Firefox 2.0 is ripping Internet Explorer to shreds, preparing the way for Firefox 3.0. In the
Enterprise Desktop And Web 2.0/SaaS Platform Trends, 2007, Forrester Research analysts indicate that Firefox has experienced a strong growth on the browser market, but especially when it comes down to business users. The consistent growth of the adoption rate of Firefox at the expense of Internet Explorer has taken the share of the open source browser all the way to 18%. Forrester's study has identified trends coming from no less than 50,000 enterprise users. But more than just end users, Mozilla seems to be converting the corporate environment, traditionally
loyal to
Internet Explorer. At the end of December 2007, IE had 79% of the browser market, with Mozilla owning 18% and the rest of the browsers sharing some 3%, said the report according to
Mary Jo Foley.
"Mozilla's share of the browser market rose steadily throughout 2007, only slowing for the quarter directly following the release of Internet Explorer 7 (IE 7) in late 2006. Adoption in the enterprise nearly doubled to 18% by the end of 2007, but large-scale, companywide deployments are not yet typical. Mozilla continues to expend little energy on wooing IT managers to formally adopt Firefox - there is still no official MSI package, and riskaverse users have no recourse to paid support services. However, Firefox can no longer be accused of being immature. Many IE-only enterprise solutions have been tweaked to support the browser, and compatibility is considered mandatory for applications these days," reads an excerpt from the Forrester report's summary.

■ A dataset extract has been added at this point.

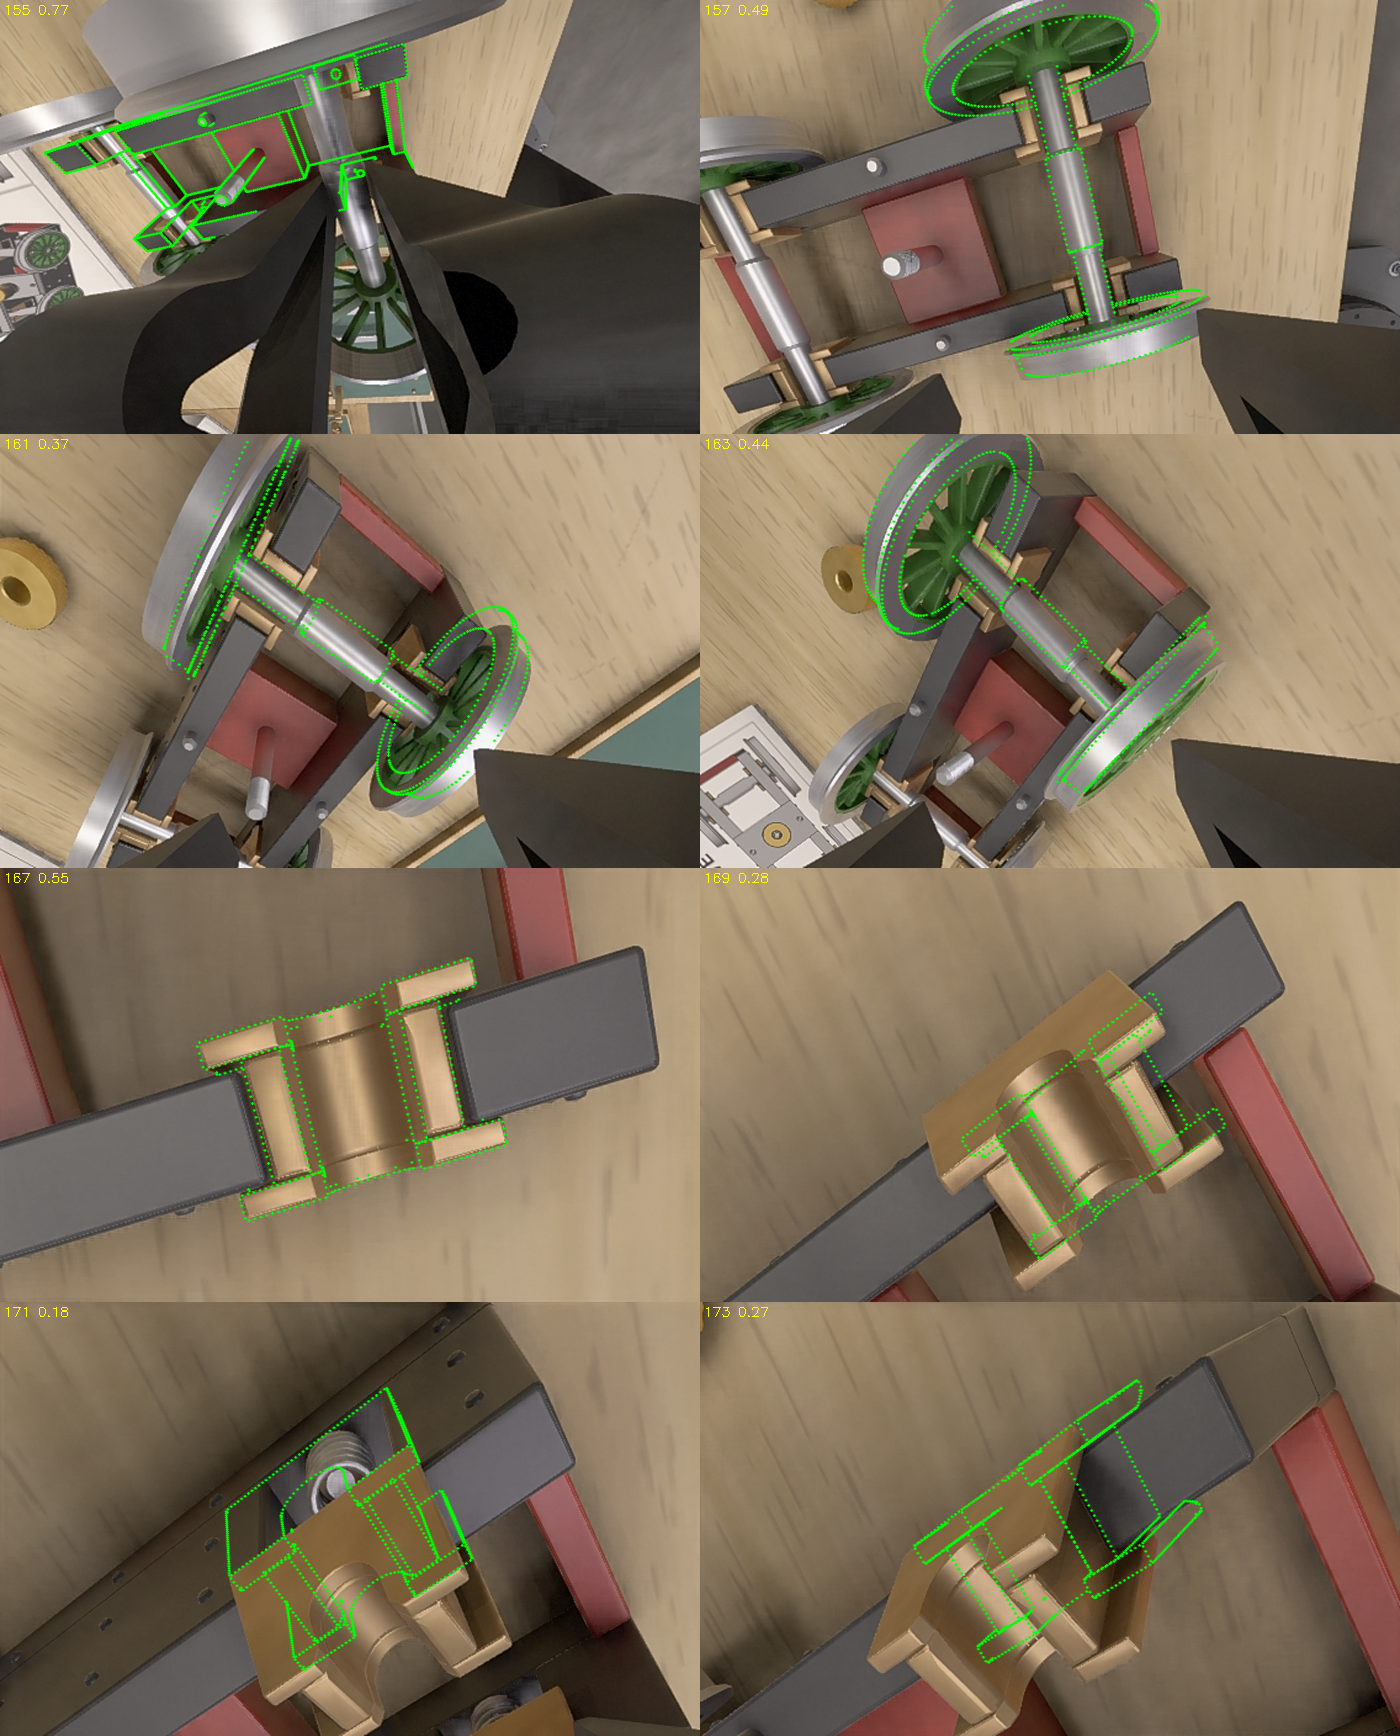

Mozilla is currently on the verge of releasing
Firefox 3.0 Beta 5, with the final version of the open source browser planned for June 2008. Microsoft dropped
Internet Explorer 8 Beta 1 at the beginning of March and plans Beta 2 for this summer. Still, IE8 will be a tad late to the party, and this will mean that Firefox 3.0 could gain momentum against only Internet Explorer 7 and 6.
"Not only has IE 7 - Microsoft's five-year IE revision with tabs and candy - done little to squash Mozilla's uprising, but the vendor is having trouble retiring IE 6. By the end of 2007 - 15 months after IE 7's public release and three months before the IE 8 Beta - only 30% of enterprise IE users had switched to the new browser. Even with Microsoft spoonfeeding users high-priority automatic updates, enterprise apathy is proving extremely difficult to overcome," it is added in the study's summary.